The government proposed in July a cap of 15 percent on rent hikes after two years to protect tenants living in these units. The Transport and Housing Bureau has proposed lowering the cap to 10 percent.
Officials said they made the change after taking into consideration lawmakers’ concern.
In a document submitted to the Legislative Council, the bureau said the change would offer low-income tenants greater protection.
DAB lawmaker Wilson Or, who chairs a committee currently vetting the bill, welcomed the change.
He said grassroots residents living in subdivided flats have little bargaining power, and the government must act as a gatekeeper to prevent owners from raising rent drastically.
The president of the Hong Kong Owners Club, Diamond Shea, said the change would harm tenants ultimately because it would reduce the supply of subdivided flats.

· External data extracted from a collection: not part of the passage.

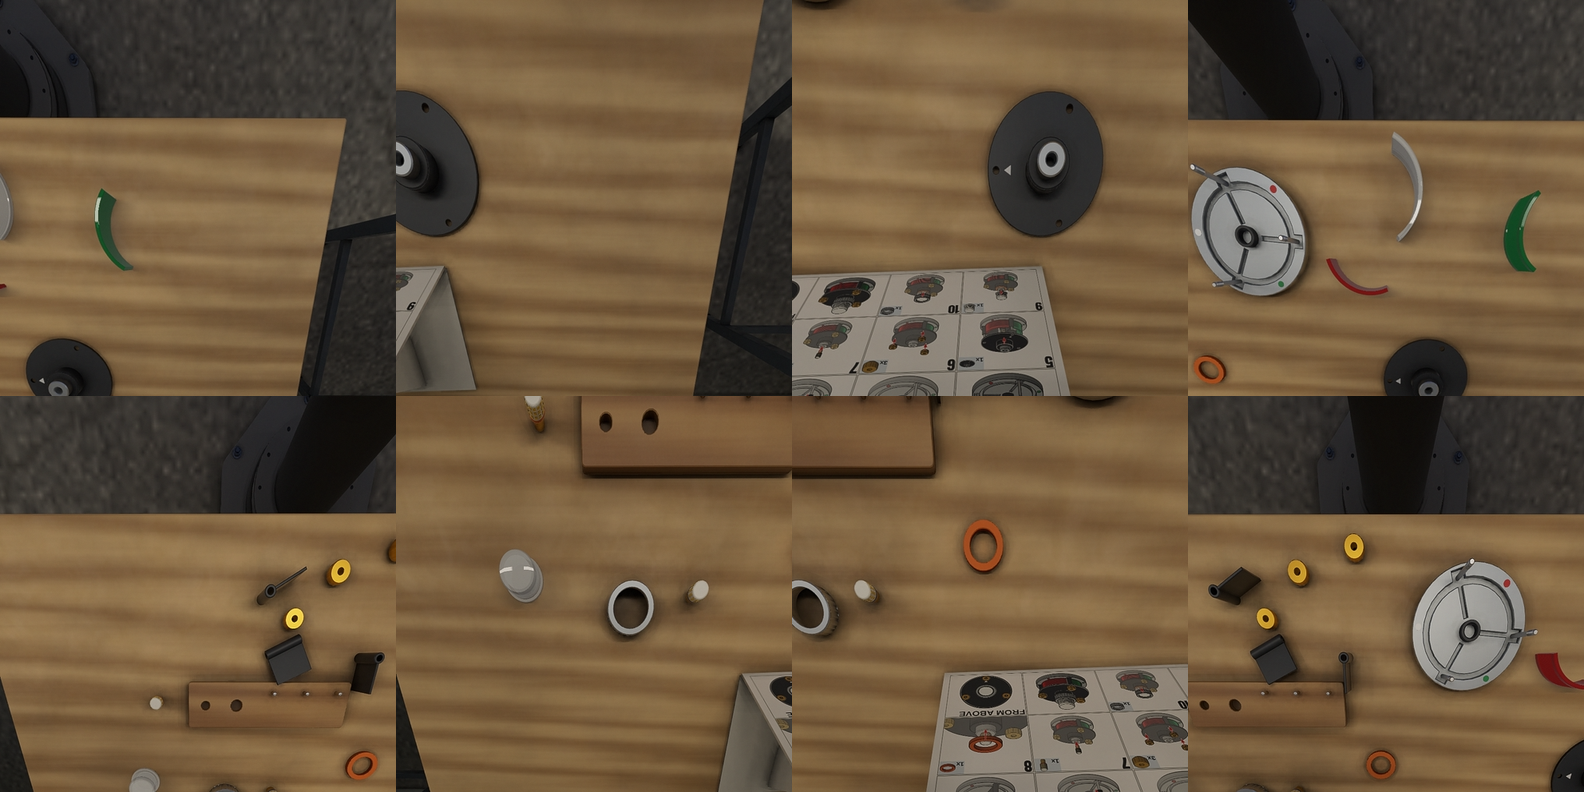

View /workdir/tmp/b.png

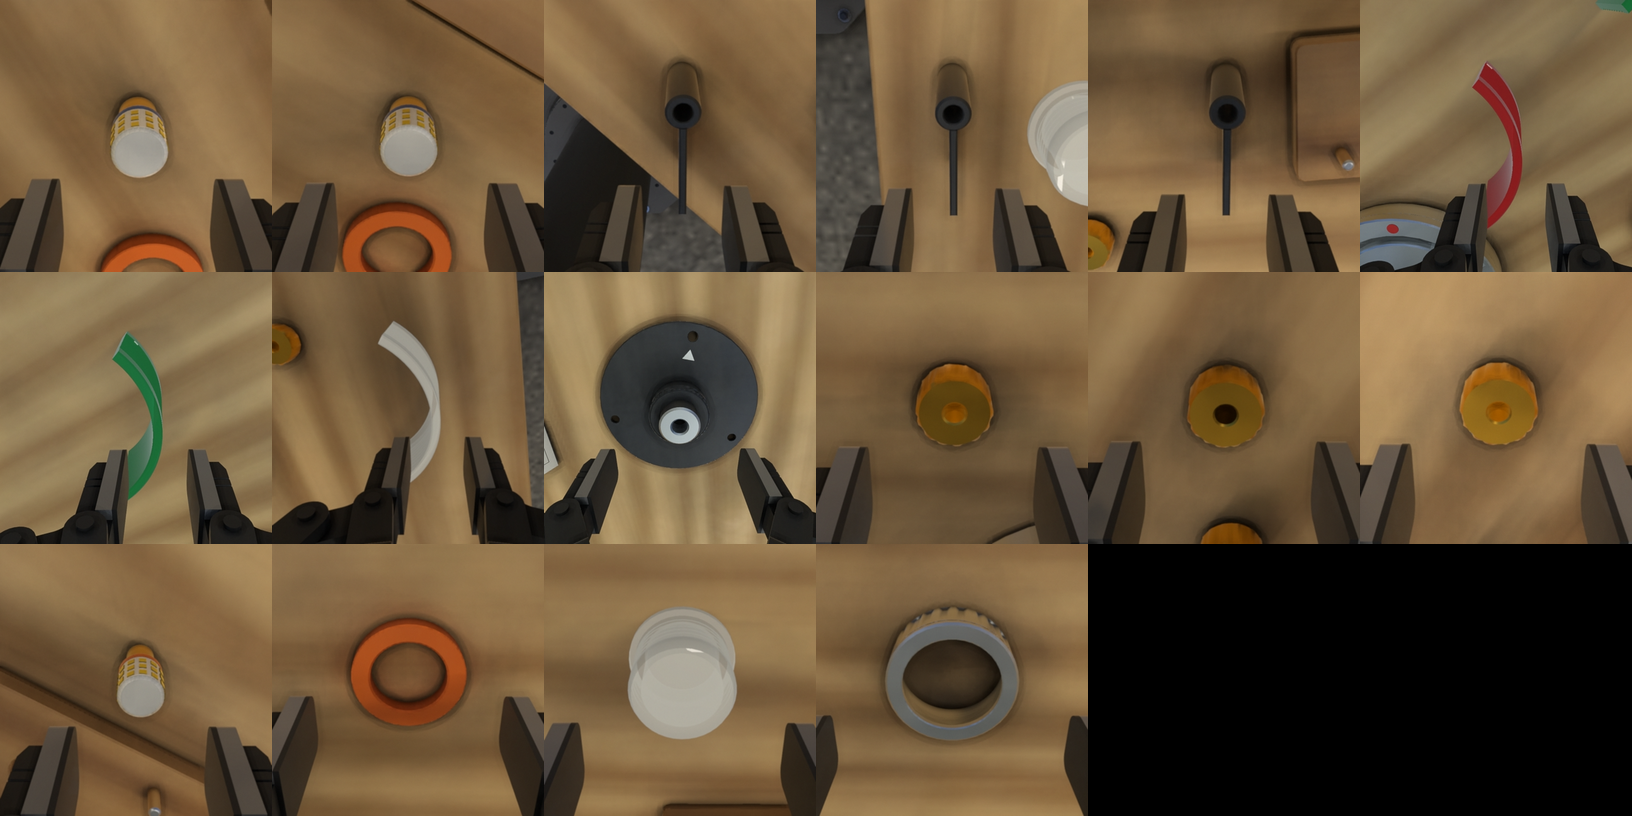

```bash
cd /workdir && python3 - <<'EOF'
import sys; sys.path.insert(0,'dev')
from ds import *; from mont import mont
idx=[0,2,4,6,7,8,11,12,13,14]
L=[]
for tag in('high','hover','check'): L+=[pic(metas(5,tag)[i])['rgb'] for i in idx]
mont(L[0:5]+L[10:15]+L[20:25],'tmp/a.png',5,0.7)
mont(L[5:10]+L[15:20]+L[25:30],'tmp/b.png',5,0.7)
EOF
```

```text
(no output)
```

He said such units are usually located in old buildings and owners had to bear a large amount of maintenance costs.
Shea added if they couldn’t make money from running subdivided flats, they would stop doing so.
Sze Lai-shan from the Society for Community Organisation welcomed the change, calling it an improvement.
But she said even a 10 percent increase could be too much for the grassroots to bear. “We hope, of course, the landlords know those people actually can’t afford such a high level of increase in rent.”
The bill proposes giving tenants priority to renew their leases after two years by two more under a “standard tenancy agreement”, after which the landlord and tenant would be free to negotiate and enter into a new deal.